Mit den Nazis, die man natürlich korrekt als Nationalsozialisten bezeichnet (vorgeblich waren sie eben auch Sozialisten), war das etwas ganz anderes. Die konnten wie Globke rechte Hand des Bundeskanzlers werden oder wie Kiesinger selbst Bundeskanzler sein oder den BND mit aufbauen. Und Richter und Staatsanwälte und Polizisten konnten sie auch sein. Die hatten schließlich Erfahrung, wie man mit Kommunisten umgeht. Die Straftaten der Nazis wurden Zug um Zug amnestiert, am 31. Dezember1949, am 17. Juli 1954, am 30. Juni 1956 und am 31. Dezember 1956. Die Gerichte waren auch gnädig. Der BGH bekannte 1995, daß die Auseinandersetzung mit der NS-Justiz "insgesamt fehlgeschlagen" sei und "keiner der am Volksgerichtshof tätigen Berufsrichter und Staatsanwälte wegen Rechtsbeugung verurteilt" worden wäre"[BGH, Urteil v. 16.11.1995, BGH St 41, 317, (5 StR 74/94)]. Ein spätes, ein zu spätes und ein halbes Geständnis. Nicht nur die Juristen wurden nicht bestraft, wie die Amnestien zeigen. Robert M. W. Kempner, stellvertretender Hauptankläger der Nürnberger Prozesse, sprach von einem "Gnadenfieber". Das "Fieber" hatte eine Ursache, die Nazis wurden gebraucht. Es ging wieder gegen die Roten, für die Freiheit des Kapitals. Kempner, der Ankläger, schildert: "Das Unglückselige von meinem Standpunkt aus war, daß die Gnadenwünsche in gewissem Sinne der damaligen amerikanischen Politik gar nicht ins Gehege kamen. Das war in der Zeit, wo die Wiederbewaffnung langsam begann, der Koreakrieg drohte und bald schon anfing, so daß die Frage einer Bundesgenossenschaft mit den USA stärker in den Vordergrund trat. (...) Die Industriellen, die Krupp-, Flick- und IG-Farben-Leute kamen mit den passenden Argumenten: Wenn Deutschland wieder aufgebaut werden soll, dann müssen wir in ganz starkem Maße daran mitwirken, und unsere gefangenen früheren Chefs müssen entlassen werden."2 Da konnte rechtsstaatlich nicht gezögert werden.

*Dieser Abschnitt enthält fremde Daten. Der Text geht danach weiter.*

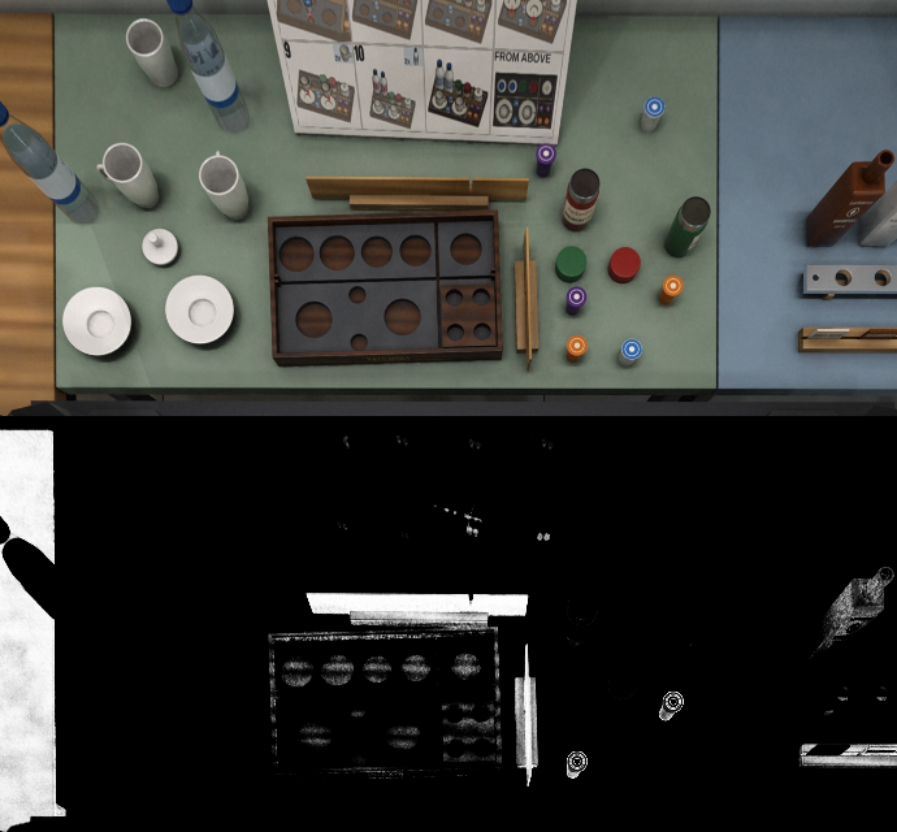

So war und so ist das mit Rechts und Links im deutschen Recht und in der deutschen Politik. Nur die Linken werden gelinkt. Geendet hat das nie gut.

Aus: Ossietzky, Nr. 1, 2010, mit freundlicher Genehmigung.

 

Anmerkungen:

1 Zitiert nach Hans Modrow, Von Schwerin bis Strasbourg, Berlin 2001, S. 216 f.

2 Robert M.W. Kempner, Ankläger einer Epoche. Lebenserinnerungen, Frankfurt/M-Berlin-Wien, 1983, S. 391.